У Ивана Силыча было такое в жизни. Когда он в дальних странствиях своих уже не ждал ничего. Была ему судьба поскитаться, поскитаться в дальних краях – да и сгинуть.

От морской судьбы остался на плече якорь. Как печать, которую прошлая жизнь поставила, отметку, дескать, был, подтверждаю. Да еще седина в бороде началась, как пенные гребни на морских волнах. Вот с этими гребнями он и попал в переплет. Хозяева морских судов меняются быстрее ветров на море. Моряки не успевают на новый курс переходить. Но там хоть в машинном отделении не один, сбой дашь, моторист подскажет. А когда в жизни курс меняется, никто не поможет, сам, брат, выкарабкивайся, как можешь. А не получится, жди – пойдешь по ветру, без руля. Вышвырнула житейская волна Ивана Силыча на сушу. Без документов и без денег. Сунулся к портовым друзьям-товарищам, куда там! В карты пару раз сыграл, да и попал в кабалу. Расскажи, что на дворе двадцатый век – кто тебе поверит. Крепостное право сам себе заработал, сам его и тяни. Хотели было увезти Королька на загородном дворе работать, но его боксерскую сноровку никто не отменял. Несколько ударов и дружков из портовой банды откачивать пришлось, один так неудачно упал, что лицо в кусок мяса превратилось. По таким превращениям Иван Силыч был мастер, а вот превратить судьбу свою в жизнь праведную одним ударом не мог.

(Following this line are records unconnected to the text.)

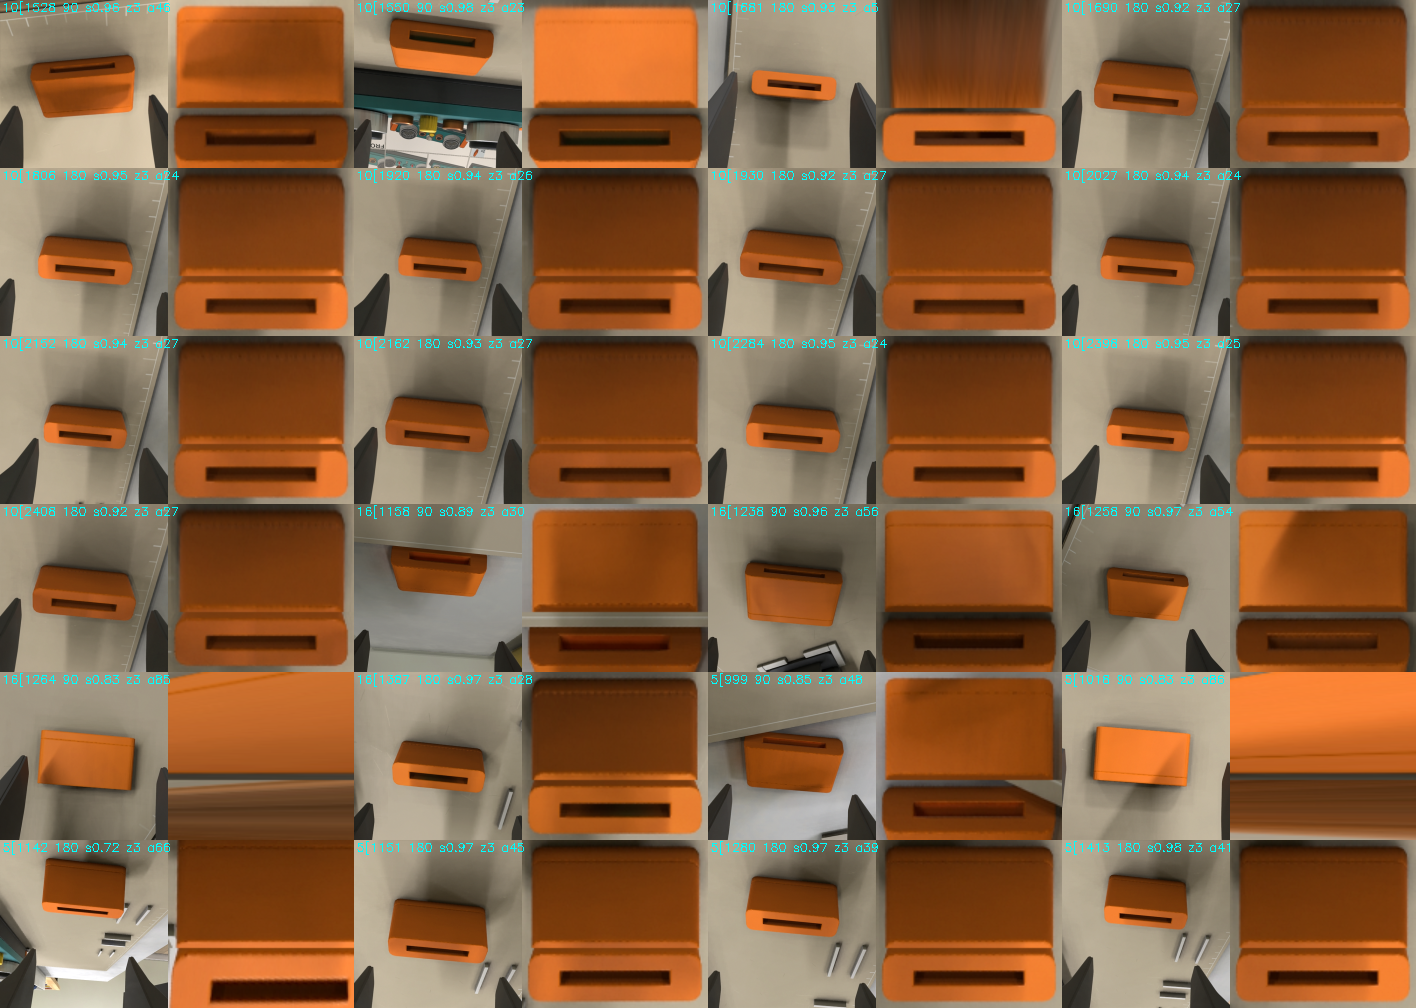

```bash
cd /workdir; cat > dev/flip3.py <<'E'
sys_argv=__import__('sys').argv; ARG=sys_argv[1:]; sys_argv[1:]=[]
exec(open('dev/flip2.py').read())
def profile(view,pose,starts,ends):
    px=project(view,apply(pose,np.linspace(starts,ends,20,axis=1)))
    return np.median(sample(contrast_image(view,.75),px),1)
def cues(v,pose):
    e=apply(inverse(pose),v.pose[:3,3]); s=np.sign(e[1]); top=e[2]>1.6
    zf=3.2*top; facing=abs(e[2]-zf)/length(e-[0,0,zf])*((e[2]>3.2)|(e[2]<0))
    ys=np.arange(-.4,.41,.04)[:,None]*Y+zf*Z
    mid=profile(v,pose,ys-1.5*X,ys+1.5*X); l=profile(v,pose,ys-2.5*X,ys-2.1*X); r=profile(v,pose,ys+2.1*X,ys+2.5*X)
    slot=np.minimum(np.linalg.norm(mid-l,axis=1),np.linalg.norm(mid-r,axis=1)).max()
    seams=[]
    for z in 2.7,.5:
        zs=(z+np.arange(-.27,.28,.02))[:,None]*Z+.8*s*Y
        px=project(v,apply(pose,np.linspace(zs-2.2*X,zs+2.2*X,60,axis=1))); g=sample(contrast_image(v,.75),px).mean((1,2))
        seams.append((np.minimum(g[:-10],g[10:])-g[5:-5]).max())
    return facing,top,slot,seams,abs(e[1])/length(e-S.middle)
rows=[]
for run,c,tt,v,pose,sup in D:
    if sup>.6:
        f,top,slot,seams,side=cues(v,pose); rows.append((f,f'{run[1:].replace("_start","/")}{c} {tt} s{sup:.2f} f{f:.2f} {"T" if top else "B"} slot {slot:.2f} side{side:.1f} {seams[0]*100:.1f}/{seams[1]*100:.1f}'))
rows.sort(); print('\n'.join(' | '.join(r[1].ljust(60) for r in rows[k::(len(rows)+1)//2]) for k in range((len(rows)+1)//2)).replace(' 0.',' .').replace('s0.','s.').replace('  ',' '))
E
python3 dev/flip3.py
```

Начал бродяжничать в одиночку. Спал, где договорится. В основном на рынках в прибрежных городах. Весь день работает за еду и ночлег, денег хозяева торговых точек ему не давали. Да и на что ему деньги – едой взять разумнее. В магазин, обросший да оборванный не пойдешь, а хозяйка с лотка накормит и слава Богу. Если перепадет где копеечка, так он ее тут же в церковную кружку и положит. Самому милостыню просить было дико. Душа Ивана Силыча даже в большой нужде на паперть идти отказывалась. На нищий народ он тогда насмотрелся вволю. Нищий нищему рознь. Тех, кто как он работать просился, единицы были, по крайней мере, ему не попадались. Когда не удавалось о ночлеге договориться, Иван в стихийную ночлежку шел. Место за рынком, где старые прилавки свалены были, бродяги облюбовали. Посторонние здесь не появлялись, а из торгового хлама можно себе и избушку сложить. Иван Силыч так и сделал. Когда холодно стало, перебрался в теплотрассу. У ТЭЦ два люка открыты, там и зимой, и летом – парилка. В холодные ночи целыми собраниями бродяги собираются. Кто краюху хлеба утащит, кто помидорами гнилыми поделится. Настоящей коммуной жили.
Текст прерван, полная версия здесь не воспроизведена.